This is a list of 5 things I have learned this past year from being diagnosed with a Chiari Malformation, seeking medical assistance with the condition, and posting my journey on my blog.
1. Don’t be afraid to share your story- Although, I recently did not receive the happily ever after I was hoping for, I am still glad I put this out there. It allowed me to connect with others who have similar struggles and has led to at least one life long friendship. It has also helped put me in touch with specialists, who have helped me rule things out and directed me towards other avenues to possibly investigate.

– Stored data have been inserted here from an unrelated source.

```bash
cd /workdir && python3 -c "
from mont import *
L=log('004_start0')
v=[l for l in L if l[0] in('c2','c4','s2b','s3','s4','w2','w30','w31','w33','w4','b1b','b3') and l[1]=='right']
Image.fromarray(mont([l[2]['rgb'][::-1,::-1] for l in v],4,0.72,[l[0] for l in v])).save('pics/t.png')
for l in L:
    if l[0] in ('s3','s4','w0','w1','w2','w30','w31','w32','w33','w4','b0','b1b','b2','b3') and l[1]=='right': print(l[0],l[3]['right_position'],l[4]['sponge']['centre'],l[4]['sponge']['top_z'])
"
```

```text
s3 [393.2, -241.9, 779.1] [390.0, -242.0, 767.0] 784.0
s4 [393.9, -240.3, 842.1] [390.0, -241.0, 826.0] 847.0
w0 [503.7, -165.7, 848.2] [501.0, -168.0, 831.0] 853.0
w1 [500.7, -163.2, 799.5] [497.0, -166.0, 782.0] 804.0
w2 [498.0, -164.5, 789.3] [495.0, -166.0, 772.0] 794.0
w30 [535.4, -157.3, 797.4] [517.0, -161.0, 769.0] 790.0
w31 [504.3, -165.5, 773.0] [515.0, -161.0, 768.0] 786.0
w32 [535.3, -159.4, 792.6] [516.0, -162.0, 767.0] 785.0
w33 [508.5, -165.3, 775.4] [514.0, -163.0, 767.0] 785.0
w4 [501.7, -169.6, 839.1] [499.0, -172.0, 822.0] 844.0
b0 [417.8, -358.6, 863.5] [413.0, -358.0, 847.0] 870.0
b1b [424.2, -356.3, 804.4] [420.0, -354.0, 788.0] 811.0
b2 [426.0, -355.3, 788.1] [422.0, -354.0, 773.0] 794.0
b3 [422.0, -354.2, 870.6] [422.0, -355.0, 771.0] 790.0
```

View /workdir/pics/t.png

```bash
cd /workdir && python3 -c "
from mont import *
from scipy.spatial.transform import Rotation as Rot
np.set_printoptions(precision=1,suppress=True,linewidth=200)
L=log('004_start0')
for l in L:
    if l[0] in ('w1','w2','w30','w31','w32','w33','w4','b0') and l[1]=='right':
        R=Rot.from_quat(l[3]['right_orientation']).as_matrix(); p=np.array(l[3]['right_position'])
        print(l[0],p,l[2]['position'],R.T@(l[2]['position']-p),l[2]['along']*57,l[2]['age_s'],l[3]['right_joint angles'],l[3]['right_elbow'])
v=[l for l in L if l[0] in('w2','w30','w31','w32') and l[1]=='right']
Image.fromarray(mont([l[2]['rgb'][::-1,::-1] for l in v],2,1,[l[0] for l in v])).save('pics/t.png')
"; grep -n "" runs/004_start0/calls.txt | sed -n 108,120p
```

2. Be wary of online support groups- This is a mixed bag. I have gotten some great advice from them and also have had the crap scared out of me from them. Many of those (not all) who are posting & responding are those who are not the success stories of the disorder/condition. They may be those stuck at home and not be able to function to the extent they would like. When I first received my Chiari Malformation diagnosis, I posted in groups and was led to believe I would have to live a life wrapped in bubble wrap. As a very active, athletic person, this was the last thing I wanted to hear. Fortunately, I found a group of people with the condition who are fitness oriented. They help each other set fitness goals and cheer each other on. Often if I have a question, I will ask them.
3. Don’t accept a medical professionals’ opinion as gospel. Early on, I was told that my symptoms were a “fluke” and that a little Chiari Malformation couldn’t be causing everything I was experiencing. Chiari Malformations are structural defects that occur when part of the cerebellum extends below the hole at the base of the skull into the spinal canal. Mine is on the smaller end of the spectrum (7mm), yet it has had an impact on my life. I have later learned that with CM’s, it is not size that matters. (The jokes are endless with that one). I am glad I did not believe this individual and continued to search for answers.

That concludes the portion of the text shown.